Thanks for the project!

I've been comparing the results between pyemd and PythonOT/POT and I found inconsistencies in the results. Not sure if I am applying it in a wrong way.

numpy 1.20.3
scipy 1.8.0
ot 0.8.2
pyemd 0.5.1

Here is the code to reproduce it:

import numpy as np
import ot
import pyemd
from scipy.spatial import distance_matrix

np.random.seed(0)

n = 3
X = np.random.random((n, 2))
Y = np.random.random((n, 2))
D = distance_matrix(X, Y)

d0 = np.ones(n) / n
d1 = np.ones(n) / n

e, flow = emd_with_flow(d0, d1, D)
print(e, flow)

Output:

(0.0, [[0.333333, 0.0, 0.0], [0.0, 0.333333, 0.0], [0.0, 0.0, 0.333333]])

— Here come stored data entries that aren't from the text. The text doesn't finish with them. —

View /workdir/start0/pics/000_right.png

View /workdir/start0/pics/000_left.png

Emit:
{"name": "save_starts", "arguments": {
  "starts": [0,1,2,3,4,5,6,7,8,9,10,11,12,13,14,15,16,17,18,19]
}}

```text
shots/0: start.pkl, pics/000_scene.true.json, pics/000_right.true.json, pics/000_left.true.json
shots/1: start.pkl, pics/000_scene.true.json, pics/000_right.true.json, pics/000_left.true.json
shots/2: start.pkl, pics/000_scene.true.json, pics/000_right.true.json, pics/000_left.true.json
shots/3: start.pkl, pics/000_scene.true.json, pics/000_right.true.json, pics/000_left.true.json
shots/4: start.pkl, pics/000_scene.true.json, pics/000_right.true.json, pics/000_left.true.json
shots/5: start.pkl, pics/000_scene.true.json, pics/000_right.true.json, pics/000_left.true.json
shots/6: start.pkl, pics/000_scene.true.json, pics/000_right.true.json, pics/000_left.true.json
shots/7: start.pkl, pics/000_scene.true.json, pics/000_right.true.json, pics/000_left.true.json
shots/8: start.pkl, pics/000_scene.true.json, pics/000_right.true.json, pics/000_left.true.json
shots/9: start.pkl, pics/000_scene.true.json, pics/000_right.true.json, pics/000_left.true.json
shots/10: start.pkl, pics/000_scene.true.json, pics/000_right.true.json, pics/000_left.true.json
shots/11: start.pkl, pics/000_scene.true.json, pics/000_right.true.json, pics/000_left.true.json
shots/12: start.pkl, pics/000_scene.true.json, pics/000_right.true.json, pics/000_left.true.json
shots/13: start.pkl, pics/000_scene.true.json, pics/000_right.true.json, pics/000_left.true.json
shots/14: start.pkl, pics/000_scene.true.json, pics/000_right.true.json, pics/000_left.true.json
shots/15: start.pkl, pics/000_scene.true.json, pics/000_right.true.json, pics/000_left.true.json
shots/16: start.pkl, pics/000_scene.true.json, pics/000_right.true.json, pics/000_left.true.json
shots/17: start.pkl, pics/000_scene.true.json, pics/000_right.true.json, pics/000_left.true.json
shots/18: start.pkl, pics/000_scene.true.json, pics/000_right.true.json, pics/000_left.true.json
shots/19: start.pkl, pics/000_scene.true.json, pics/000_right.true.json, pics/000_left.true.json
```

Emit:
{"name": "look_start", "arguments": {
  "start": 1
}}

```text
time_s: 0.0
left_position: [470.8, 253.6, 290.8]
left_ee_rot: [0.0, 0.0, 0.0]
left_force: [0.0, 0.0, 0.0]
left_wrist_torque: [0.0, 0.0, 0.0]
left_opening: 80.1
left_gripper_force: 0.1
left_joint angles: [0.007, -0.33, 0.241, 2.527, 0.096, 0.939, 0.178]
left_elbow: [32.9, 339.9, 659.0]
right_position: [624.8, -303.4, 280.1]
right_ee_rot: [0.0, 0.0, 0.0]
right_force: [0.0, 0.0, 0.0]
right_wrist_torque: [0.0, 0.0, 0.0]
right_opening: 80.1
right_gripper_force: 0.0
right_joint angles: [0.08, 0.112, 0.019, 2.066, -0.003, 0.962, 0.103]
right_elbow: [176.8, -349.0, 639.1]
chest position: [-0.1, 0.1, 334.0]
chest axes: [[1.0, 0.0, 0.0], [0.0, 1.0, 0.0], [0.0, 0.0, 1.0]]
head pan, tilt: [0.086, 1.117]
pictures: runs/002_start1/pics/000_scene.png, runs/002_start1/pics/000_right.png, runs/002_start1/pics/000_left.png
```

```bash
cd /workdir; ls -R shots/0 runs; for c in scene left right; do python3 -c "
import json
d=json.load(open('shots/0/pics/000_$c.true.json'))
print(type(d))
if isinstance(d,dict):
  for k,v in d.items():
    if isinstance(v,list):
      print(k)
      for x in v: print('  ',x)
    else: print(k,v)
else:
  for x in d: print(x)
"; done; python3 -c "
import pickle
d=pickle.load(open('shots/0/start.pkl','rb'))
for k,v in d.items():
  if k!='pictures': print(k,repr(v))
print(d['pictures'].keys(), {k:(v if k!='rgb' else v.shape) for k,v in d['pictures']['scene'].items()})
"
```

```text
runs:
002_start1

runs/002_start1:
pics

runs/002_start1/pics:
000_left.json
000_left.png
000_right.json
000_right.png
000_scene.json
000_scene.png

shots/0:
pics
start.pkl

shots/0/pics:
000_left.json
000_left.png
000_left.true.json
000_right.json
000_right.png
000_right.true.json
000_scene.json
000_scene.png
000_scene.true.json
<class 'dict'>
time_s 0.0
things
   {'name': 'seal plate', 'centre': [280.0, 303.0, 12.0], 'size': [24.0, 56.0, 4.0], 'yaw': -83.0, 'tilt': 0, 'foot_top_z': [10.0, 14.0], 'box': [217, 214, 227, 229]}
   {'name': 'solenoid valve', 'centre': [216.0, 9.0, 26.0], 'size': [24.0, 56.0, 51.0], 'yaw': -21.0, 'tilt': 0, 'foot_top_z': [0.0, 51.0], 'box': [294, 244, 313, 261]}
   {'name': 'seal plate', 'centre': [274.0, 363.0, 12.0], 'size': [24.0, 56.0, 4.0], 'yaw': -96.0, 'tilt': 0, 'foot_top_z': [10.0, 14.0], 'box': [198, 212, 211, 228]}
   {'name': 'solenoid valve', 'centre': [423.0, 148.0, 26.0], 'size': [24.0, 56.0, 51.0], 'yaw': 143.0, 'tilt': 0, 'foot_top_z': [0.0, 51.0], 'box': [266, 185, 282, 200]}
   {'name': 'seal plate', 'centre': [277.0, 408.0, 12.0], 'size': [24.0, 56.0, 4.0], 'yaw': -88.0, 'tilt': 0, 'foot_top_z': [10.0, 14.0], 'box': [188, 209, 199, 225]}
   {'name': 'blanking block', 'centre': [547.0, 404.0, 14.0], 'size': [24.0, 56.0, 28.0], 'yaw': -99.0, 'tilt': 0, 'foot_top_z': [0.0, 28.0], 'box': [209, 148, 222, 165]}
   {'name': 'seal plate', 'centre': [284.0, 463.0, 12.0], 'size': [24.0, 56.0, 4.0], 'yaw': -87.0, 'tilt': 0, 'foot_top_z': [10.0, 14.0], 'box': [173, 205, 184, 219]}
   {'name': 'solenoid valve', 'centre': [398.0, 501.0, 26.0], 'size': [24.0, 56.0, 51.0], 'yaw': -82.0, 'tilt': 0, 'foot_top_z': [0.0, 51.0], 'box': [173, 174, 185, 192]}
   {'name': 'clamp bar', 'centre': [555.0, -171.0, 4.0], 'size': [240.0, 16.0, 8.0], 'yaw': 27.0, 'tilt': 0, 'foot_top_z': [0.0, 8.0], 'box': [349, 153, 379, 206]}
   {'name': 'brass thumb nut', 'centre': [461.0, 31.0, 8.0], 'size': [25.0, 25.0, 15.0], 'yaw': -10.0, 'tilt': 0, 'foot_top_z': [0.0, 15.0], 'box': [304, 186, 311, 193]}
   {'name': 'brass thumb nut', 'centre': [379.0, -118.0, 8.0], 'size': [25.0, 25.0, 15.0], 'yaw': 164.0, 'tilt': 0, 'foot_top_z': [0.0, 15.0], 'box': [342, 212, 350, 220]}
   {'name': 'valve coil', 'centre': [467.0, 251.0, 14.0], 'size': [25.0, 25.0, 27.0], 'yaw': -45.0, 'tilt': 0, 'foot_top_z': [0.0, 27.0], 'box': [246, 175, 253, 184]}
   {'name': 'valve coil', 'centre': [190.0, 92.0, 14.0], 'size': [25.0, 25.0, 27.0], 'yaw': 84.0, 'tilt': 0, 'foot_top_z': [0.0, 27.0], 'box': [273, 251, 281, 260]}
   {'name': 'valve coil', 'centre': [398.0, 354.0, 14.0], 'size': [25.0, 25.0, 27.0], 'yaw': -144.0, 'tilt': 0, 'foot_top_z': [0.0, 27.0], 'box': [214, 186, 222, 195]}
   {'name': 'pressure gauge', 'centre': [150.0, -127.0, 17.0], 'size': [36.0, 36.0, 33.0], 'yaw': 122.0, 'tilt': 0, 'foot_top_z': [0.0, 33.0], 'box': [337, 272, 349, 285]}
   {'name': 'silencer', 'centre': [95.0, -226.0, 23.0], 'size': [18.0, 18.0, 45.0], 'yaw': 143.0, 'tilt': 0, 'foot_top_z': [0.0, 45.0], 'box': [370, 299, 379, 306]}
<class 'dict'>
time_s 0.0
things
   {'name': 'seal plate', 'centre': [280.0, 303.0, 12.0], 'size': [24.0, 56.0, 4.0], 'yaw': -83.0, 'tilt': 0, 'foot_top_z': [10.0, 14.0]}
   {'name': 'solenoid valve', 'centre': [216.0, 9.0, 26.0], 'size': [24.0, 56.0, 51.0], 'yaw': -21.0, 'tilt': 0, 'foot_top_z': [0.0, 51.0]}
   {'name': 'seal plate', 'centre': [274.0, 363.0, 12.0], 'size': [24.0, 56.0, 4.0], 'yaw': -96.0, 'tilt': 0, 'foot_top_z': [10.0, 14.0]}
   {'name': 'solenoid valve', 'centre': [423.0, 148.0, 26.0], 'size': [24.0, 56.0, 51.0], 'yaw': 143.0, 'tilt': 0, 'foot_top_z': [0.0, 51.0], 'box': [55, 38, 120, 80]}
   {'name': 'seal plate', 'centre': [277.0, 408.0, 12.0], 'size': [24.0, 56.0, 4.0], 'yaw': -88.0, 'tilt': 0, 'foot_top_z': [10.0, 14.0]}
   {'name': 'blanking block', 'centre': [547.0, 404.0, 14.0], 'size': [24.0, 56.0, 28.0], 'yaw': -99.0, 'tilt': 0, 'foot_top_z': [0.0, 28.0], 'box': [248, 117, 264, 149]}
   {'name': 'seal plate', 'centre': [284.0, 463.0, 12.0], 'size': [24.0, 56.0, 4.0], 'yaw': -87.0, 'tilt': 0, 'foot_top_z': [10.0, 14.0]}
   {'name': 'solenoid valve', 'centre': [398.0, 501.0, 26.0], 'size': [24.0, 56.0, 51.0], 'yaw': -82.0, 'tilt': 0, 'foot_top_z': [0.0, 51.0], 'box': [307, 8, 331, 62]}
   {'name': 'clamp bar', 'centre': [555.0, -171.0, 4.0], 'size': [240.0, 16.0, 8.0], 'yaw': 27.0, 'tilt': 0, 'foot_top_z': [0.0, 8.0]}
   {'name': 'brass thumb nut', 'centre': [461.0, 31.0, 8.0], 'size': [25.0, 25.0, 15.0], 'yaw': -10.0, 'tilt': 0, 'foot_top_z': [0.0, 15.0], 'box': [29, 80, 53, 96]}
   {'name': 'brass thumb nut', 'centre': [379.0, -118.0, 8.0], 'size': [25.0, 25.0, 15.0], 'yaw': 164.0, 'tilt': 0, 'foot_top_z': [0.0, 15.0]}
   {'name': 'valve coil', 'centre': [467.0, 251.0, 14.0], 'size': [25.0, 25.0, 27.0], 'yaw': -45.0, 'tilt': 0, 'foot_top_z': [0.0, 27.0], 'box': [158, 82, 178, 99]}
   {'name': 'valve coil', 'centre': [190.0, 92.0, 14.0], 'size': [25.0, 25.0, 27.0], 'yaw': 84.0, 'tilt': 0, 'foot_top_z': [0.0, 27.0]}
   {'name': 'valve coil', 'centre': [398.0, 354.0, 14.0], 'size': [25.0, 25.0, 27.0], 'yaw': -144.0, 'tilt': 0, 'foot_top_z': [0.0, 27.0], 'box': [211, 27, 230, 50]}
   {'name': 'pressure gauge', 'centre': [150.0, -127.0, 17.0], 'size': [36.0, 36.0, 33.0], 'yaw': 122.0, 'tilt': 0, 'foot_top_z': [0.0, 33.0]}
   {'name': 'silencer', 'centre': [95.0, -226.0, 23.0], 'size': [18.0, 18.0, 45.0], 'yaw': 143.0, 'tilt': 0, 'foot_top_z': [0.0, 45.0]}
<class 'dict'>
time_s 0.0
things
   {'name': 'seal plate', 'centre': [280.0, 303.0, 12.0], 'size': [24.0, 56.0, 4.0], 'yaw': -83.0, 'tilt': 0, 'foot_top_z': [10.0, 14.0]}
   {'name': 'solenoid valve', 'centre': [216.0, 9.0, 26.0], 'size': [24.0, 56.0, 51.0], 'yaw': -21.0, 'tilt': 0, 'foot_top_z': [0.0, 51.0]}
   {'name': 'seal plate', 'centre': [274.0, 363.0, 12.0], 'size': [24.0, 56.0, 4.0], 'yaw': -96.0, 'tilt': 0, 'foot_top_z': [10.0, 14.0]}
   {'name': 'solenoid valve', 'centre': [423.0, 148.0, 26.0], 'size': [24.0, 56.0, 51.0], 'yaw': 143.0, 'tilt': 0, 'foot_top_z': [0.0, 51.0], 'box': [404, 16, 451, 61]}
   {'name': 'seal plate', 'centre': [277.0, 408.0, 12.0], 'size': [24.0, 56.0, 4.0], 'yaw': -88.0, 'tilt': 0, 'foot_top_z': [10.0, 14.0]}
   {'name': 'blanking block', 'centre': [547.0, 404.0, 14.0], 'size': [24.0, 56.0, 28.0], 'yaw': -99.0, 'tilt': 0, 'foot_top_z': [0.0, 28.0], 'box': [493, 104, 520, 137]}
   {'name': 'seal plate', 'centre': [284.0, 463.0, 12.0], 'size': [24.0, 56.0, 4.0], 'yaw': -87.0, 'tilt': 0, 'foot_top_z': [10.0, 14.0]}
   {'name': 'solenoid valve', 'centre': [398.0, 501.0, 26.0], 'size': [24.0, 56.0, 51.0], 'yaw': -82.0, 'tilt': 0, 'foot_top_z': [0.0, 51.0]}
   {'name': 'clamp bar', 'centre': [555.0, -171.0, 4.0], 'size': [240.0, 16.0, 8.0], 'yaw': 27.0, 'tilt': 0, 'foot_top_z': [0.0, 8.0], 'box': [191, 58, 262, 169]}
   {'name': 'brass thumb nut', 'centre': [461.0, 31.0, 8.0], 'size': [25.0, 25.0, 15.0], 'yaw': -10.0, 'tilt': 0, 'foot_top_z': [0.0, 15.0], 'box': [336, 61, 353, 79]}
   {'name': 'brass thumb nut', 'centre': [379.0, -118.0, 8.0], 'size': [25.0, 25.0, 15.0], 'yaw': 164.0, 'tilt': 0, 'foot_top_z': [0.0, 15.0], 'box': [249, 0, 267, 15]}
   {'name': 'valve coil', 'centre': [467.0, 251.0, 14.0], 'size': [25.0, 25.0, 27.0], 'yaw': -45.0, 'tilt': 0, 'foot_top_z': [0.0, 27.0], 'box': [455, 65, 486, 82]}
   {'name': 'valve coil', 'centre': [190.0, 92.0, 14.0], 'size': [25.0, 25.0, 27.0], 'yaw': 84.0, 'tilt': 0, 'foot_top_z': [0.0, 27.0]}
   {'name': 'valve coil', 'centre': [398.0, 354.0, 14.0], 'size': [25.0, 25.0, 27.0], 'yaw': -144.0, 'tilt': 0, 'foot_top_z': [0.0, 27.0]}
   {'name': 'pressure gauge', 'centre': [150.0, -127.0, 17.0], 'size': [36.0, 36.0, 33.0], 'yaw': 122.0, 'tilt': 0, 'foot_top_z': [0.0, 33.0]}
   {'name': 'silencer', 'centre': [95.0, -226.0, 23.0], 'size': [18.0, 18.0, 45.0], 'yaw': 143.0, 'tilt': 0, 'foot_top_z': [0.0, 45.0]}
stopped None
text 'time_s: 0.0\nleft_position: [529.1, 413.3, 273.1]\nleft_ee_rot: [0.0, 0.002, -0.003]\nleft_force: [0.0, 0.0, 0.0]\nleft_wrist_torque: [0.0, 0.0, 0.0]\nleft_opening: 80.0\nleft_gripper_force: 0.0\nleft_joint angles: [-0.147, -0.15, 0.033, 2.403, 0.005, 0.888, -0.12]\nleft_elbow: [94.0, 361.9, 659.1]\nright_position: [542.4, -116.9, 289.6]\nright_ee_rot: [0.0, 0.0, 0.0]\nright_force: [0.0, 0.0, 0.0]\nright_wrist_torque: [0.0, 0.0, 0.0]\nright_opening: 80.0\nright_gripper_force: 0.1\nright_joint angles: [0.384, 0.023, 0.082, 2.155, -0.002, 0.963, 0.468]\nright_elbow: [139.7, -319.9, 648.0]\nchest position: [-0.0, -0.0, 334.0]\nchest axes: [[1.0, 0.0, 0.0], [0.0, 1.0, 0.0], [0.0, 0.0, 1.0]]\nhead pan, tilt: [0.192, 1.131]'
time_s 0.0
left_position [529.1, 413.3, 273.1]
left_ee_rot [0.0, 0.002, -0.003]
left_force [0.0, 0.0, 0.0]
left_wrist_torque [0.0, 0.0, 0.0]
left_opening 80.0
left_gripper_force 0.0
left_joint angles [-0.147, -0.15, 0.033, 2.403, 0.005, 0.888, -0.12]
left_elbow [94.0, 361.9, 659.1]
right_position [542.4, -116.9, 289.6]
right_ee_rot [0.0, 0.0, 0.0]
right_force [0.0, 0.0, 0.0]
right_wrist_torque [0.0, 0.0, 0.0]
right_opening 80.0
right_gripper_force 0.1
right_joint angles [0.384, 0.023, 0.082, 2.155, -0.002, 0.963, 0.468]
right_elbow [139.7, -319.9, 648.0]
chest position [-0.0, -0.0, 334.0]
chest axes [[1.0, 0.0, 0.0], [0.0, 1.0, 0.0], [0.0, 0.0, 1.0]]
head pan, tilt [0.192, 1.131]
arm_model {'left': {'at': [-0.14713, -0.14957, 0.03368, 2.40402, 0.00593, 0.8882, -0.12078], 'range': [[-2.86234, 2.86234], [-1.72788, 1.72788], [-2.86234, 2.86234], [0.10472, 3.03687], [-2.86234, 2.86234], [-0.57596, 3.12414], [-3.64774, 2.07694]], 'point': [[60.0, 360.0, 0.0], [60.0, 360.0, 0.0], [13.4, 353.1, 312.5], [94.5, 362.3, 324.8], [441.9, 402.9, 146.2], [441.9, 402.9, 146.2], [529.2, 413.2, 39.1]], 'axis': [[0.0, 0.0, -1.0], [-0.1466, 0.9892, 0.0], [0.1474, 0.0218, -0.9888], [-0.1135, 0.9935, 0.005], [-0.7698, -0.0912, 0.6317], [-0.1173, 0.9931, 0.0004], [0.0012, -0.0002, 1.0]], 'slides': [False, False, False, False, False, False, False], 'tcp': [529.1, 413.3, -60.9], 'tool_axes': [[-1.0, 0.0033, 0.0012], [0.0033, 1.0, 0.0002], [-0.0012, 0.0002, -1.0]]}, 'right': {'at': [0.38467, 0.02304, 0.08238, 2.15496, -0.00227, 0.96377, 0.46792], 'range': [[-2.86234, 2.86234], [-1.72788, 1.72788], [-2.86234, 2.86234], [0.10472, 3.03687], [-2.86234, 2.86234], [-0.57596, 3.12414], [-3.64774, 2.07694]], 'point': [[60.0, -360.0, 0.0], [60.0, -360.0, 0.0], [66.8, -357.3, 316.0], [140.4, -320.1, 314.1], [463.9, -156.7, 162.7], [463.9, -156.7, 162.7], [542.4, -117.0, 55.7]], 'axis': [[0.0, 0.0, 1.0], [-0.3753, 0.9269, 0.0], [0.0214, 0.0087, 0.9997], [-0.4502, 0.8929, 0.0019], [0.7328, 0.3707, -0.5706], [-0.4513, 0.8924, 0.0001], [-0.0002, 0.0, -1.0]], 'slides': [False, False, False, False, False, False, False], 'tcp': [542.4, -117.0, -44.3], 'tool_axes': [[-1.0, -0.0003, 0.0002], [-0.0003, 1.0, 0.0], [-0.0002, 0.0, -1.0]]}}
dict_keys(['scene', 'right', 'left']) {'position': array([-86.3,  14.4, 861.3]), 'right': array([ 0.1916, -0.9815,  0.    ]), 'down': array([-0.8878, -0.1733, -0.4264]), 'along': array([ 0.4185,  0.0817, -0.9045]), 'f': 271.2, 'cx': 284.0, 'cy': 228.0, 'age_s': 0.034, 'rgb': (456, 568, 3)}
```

In fact, the earth mover distance is usually 0 for histograms that are uniform.

Here with POT:

e = ot.emd2(d0, d1, D)
flow = ot.emd(d0, d1, D)

print(e, flow.tolist())

Output:

0.31591990155991395 [[0.0, 0.0, 0.3333333333333333], [0.0, 0.3333333333333333, 0.0], [0.3333333333333333, 0.0, 0.0]]

The flow is also different in this case.

Am I missing something or is this some issue with the code in either repository?

I am not familiar with the other library, but the result from PyEMD looks correct. If the two histograms are equal, then the earth mover's distance between them is zero, as no mass needs to be moved.

Probably the discrepancy can be explained by the fact that the distance matrix you're using does not represent a metric, as it doesn't satisfy any of the metric axioms. As described in the documentation, PyEMD's implementation assumes these properties and does not check them; results are not guaranteed to be correct if they are not satisfied. In particular, there is no identity of indiscernibles, since the diagonal of the matrix is not zero. My guess is that the implementation of the other library deals with this differently.